At the extreme left is a bit of the prairie that abuts the foothills. Between are two level terraces, one eighty yards, the other and lower, one hundred and seventy-five yards in width. Four of the gardens lie in the eighty-yard terrace; field A, of Small Ankle; B of Big Foot Bull; E of Crow’s Breast, and H, a small bit of ground used by the Small Ankle family for a squash garden. Gardens C of Small Horn; D of Leggings; F of Crow’s Breast; and G of Cedar Woman, lie in the lower and wider terrace.

With one exception the fields are called by the names of the male heads of the families, a custom that probably began at the time allotments were first made.

The relative positions of the fields are not as shown in the figure, except of A and B, the gardens of Small Ankle and Big Foot Bull. These are separated by a wagon road that descends to the lower terrace, as indicated on the map.

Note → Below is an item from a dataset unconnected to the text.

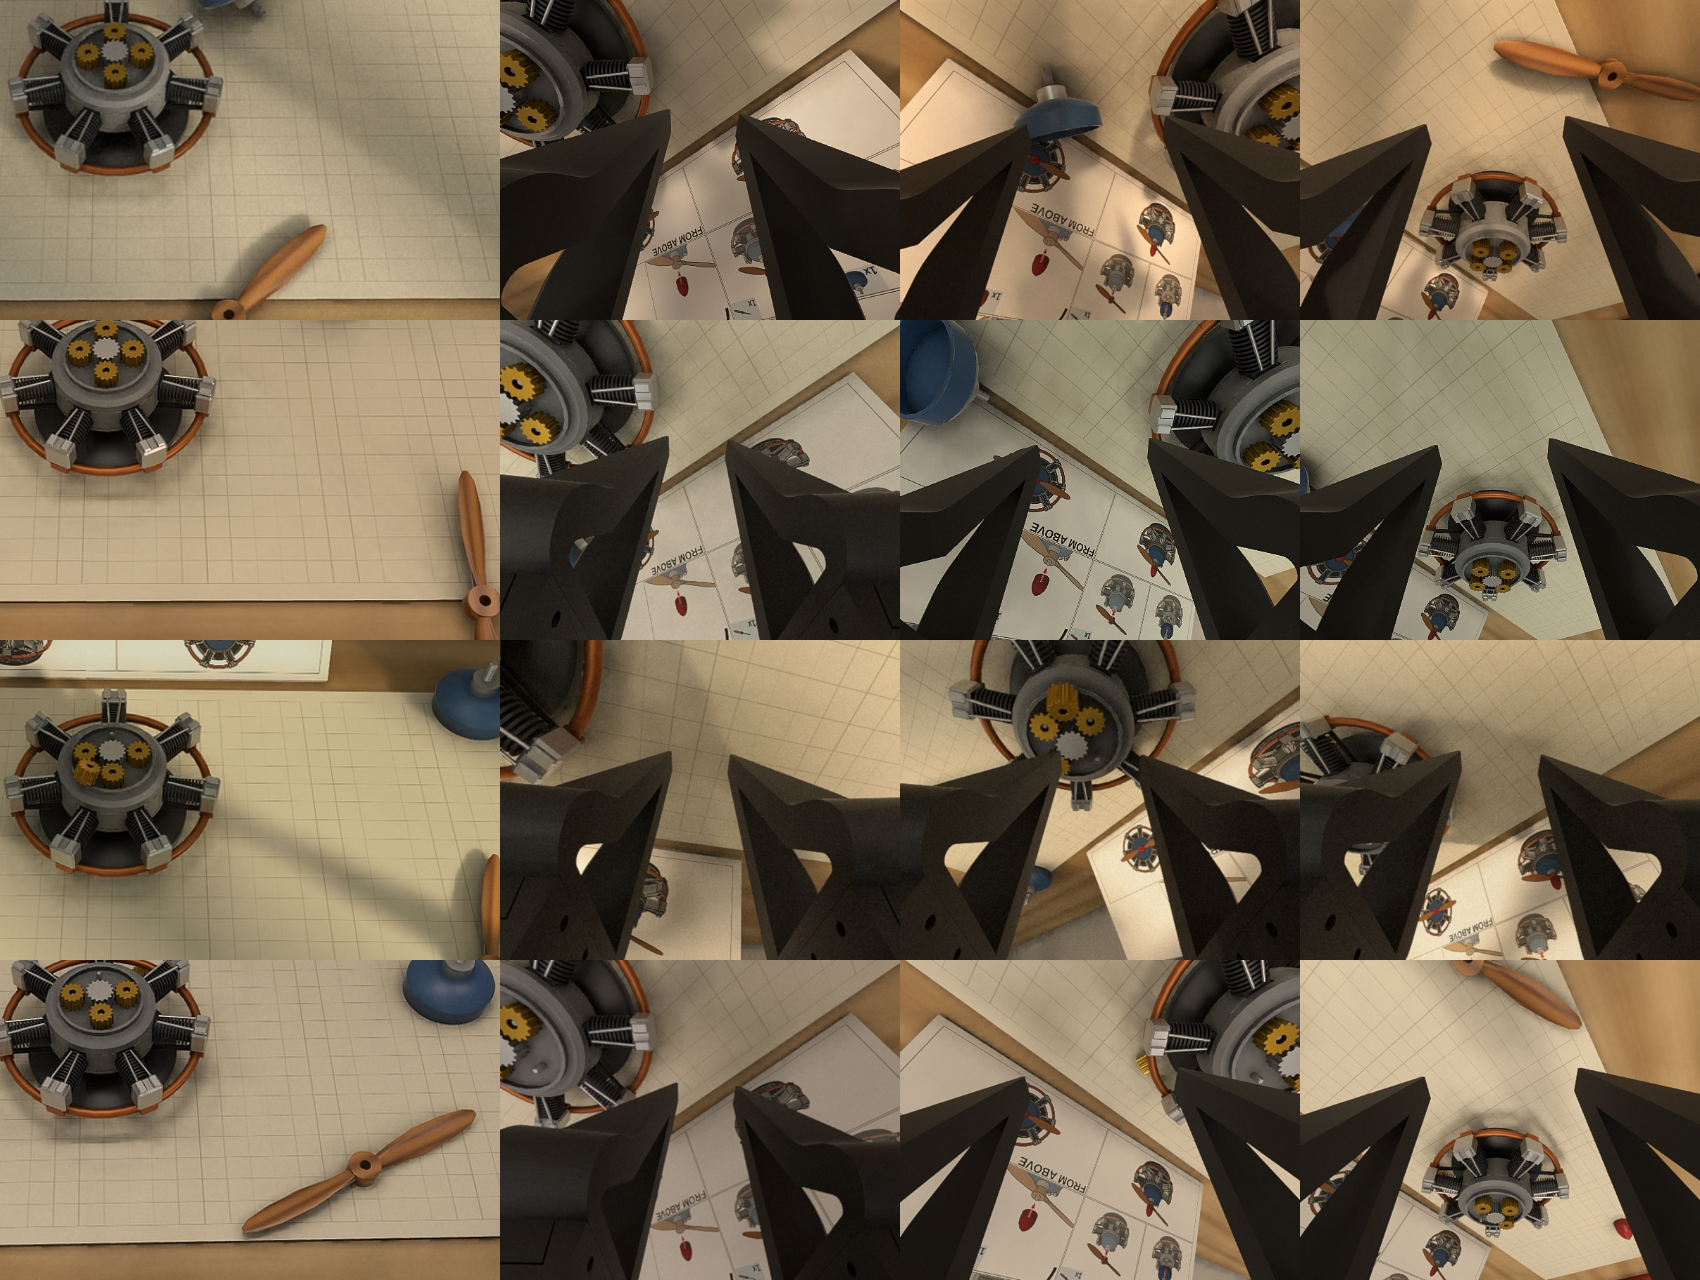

Doubtless the two terraces have been made by over-flow waters. It is likely that both are still subject to overflow at long intervals, especially the lower. The soil is light and sandy, but black and rich. The overflow of the river would seem to suggest that the land would be fertilized by silt deposited upon it; but my Indian informants seem to attach no significance to this. Fields were located near the Missouri “because the soil there is soft and easily worked, and does not become dry and burn up the crops.”

Gilbert L. Wilson.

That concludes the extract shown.